Incidents on freeways and other major highways during high traffic volume conditions cause capacity bottlenecks. If incidents are detected quickly and are managed promptly, traffic delay can be reduced, and secondary accidents can be avoided. There are opportunities to capture real-time data and use these in incident detection algorithms designed specifically for alerting the traffic management centre about an incident to be the likely cause of a rapid drop in speed and formation of stationary and/or moving queues. Although over the years, a number of algorithms have been developed for this purpose, further advances are needed for reducing false alarms and improve the accuracy and speed of detecting incidents.
An original incident detection model based on Bayesian, Montecarlo, and reliability methods was formulated, calibrated and verified for uninterrupted flow facilities. The inputs to the model were obtained from Montecarlo simulation and archived Highway 401 (Greater Toronto Area) incident and detector-based traffic flow data. The detectors served as a proxy for road-side units (RSU) of a future connected infrastructure-vehicle system.

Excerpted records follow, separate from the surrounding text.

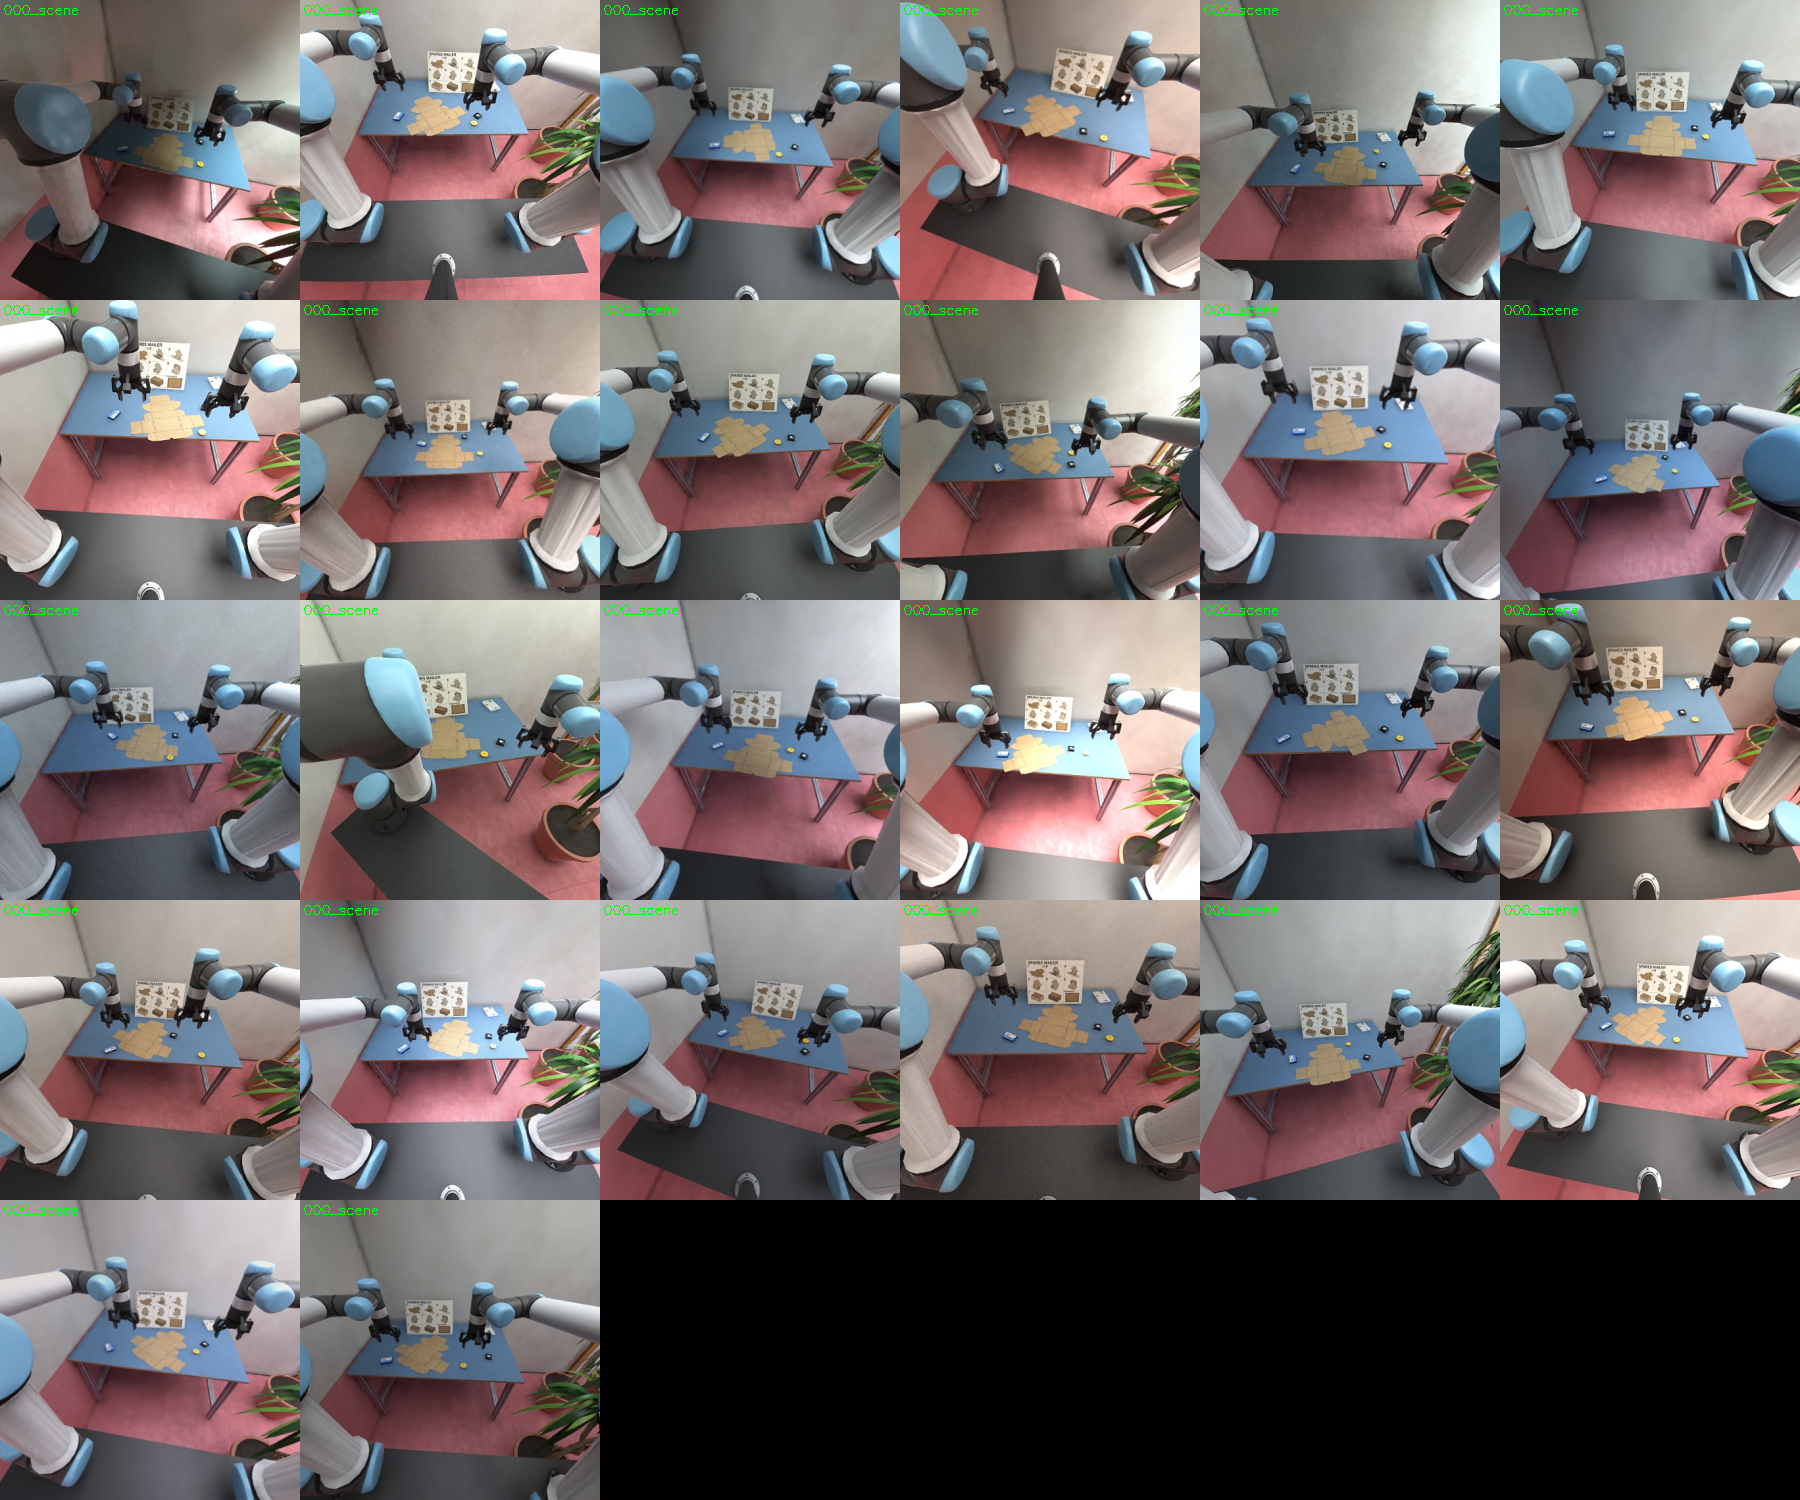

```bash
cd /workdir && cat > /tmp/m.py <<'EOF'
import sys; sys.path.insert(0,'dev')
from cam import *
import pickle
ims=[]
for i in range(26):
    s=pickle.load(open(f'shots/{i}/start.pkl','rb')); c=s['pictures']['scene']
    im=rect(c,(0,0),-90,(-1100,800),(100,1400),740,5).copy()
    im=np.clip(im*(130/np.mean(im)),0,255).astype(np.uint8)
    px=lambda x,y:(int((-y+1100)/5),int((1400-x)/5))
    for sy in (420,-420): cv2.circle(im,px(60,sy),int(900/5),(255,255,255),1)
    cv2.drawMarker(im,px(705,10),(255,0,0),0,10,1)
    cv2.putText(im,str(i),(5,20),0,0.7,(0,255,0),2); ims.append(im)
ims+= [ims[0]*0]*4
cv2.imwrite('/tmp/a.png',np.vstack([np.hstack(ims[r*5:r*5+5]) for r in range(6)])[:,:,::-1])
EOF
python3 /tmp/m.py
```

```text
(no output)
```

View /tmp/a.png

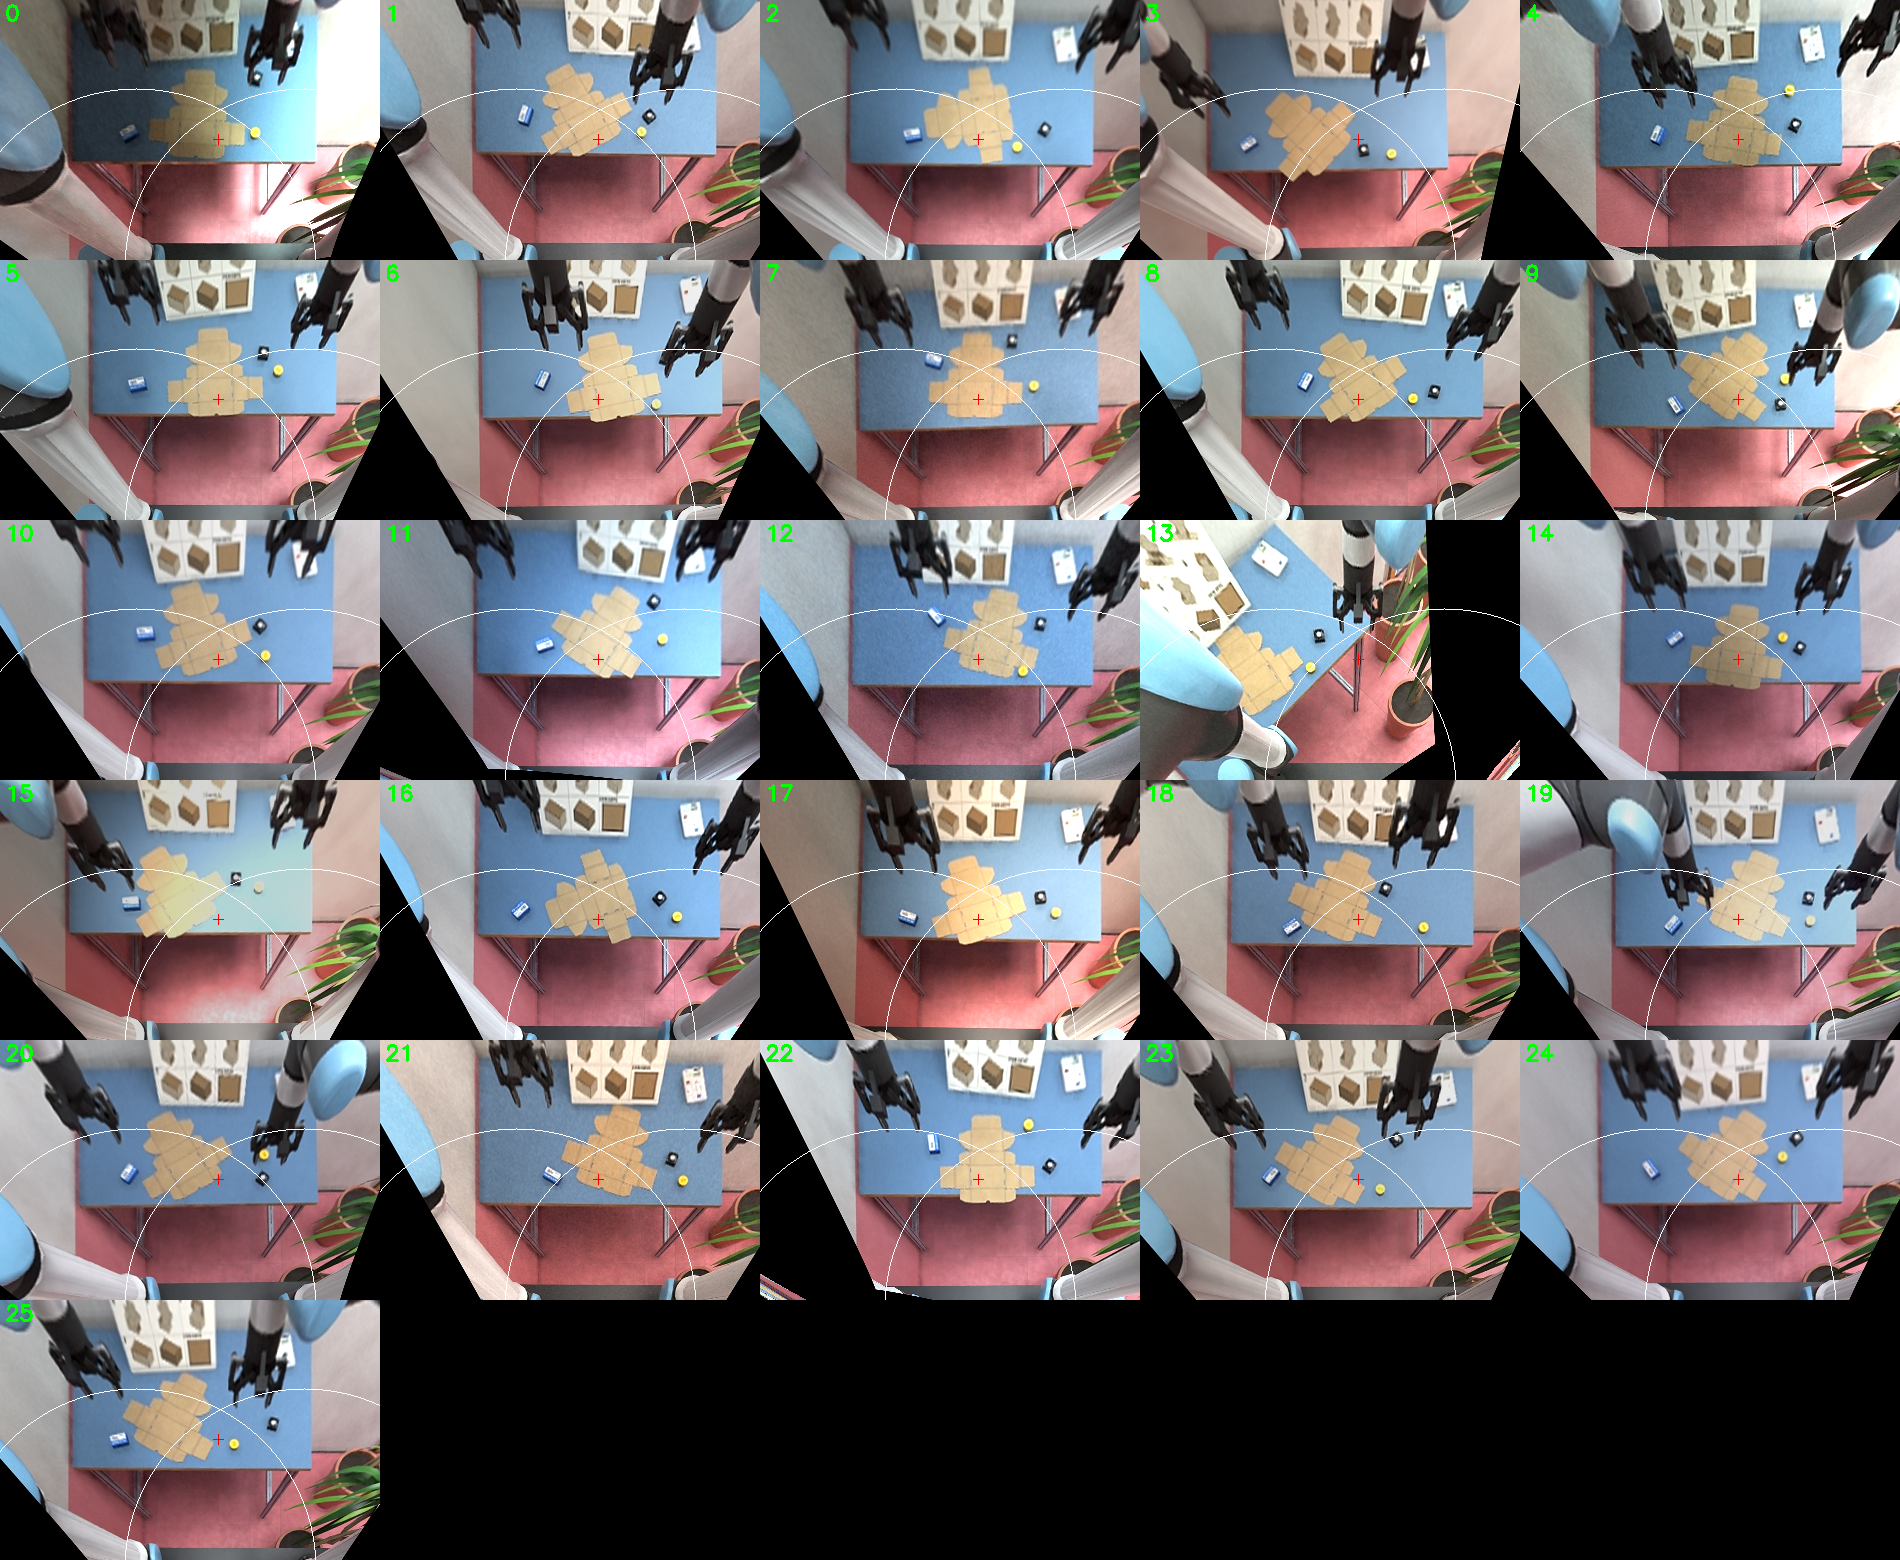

The incident detection model is built into an algorithm with the capability to identify patterns of traffic flow caused by incidents under high traffic volume conditions. The model and algorithm are designed to work with data obtainable from highway sensors/detectors and RSU. With minor changes to the code, data from probe vehicles and crowd-sources can be used as well.
The algorithm includes a number of criteria that narrow the choice of likely causes of the rapid drop in speed both spatially and temporally. The results achieved suggest high success rate in minimizing false alarms and improving detection rate under applicable traffic conditions.
A Matlab-based test bed was developed for testing models, and simulated incidents were used for conducting additional tests on the predictive capability of the algorithm/model. The results are in line with those obtained from archived actual incident data.
It is expected that the use of the algorithm and its constituent model will contribute to reduced delay, and improved safety (e.g. reduction of secondary collisions).